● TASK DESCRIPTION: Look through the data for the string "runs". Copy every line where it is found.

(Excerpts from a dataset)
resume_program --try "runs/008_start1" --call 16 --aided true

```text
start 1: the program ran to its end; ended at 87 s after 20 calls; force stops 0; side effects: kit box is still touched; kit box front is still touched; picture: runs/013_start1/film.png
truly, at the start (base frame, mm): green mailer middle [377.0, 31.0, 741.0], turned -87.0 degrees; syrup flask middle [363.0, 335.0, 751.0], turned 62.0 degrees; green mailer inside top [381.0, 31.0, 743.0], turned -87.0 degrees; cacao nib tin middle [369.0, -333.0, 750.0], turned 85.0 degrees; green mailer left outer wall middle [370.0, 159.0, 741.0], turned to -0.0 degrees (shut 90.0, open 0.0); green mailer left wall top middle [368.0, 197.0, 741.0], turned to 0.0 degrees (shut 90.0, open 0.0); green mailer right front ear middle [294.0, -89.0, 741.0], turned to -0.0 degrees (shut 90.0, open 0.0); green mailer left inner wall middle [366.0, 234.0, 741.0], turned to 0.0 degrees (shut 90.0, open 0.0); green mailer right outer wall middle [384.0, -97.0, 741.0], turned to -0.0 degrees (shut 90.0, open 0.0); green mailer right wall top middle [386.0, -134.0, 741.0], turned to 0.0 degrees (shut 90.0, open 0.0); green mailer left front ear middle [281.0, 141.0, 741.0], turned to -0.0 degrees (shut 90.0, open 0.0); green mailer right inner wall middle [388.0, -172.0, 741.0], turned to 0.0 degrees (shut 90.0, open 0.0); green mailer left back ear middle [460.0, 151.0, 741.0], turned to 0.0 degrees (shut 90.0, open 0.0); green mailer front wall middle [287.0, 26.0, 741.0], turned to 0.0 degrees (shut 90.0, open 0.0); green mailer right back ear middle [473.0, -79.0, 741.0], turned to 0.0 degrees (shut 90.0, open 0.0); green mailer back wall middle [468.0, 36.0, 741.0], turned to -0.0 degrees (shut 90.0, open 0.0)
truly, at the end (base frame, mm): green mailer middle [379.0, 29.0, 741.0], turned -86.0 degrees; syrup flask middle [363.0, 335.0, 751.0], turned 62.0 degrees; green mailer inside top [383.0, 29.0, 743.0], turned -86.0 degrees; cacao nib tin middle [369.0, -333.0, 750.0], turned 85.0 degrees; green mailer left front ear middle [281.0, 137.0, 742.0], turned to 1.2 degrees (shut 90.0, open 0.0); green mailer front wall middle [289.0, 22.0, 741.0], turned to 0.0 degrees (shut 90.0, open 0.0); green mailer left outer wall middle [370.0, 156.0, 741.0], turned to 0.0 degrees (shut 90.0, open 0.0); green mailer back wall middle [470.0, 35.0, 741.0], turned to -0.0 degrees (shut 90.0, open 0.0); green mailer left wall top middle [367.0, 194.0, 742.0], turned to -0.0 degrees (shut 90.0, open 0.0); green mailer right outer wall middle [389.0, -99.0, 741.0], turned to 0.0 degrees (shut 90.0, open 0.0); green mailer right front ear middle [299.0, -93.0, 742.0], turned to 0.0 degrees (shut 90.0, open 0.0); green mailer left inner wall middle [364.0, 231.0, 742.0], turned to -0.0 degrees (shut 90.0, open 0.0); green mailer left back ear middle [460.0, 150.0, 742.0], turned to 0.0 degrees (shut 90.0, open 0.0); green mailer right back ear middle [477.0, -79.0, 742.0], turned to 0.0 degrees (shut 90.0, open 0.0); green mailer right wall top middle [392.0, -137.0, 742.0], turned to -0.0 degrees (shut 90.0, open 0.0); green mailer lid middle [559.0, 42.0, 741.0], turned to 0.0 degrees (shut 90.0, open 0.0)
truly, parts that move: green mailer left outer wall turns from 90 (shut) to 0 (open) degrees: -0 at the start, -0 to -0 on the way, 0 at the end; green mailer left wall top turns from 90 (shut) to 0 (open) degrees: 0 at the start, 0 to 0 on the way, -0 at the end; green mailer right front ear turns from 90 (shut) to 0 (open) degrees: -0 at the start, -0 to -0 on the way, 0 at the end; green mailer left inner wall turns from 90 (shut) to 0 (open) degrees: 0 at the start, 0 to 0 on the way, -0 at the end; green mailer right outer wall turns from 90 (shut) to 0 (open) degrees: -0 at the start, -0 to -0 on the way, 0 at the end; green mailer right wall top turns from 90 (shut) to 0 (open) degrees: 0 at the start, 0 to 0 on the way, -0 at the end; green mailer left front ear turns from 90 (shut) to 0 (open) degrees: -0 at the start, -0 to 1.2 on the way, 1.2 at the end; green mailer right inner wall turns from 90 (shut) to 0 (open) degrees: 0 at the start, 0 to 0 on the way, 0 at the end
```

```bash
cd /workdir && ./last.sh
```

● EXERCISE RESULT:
resume_program --try "runs/008_start1" --call 16 --aided true
start 1: the program ran to its end; ended at 87 s after 20 calls; force stops 0; side effects: kit box is still touched; kit box front is still touched; picture: runs/013_start1/film.png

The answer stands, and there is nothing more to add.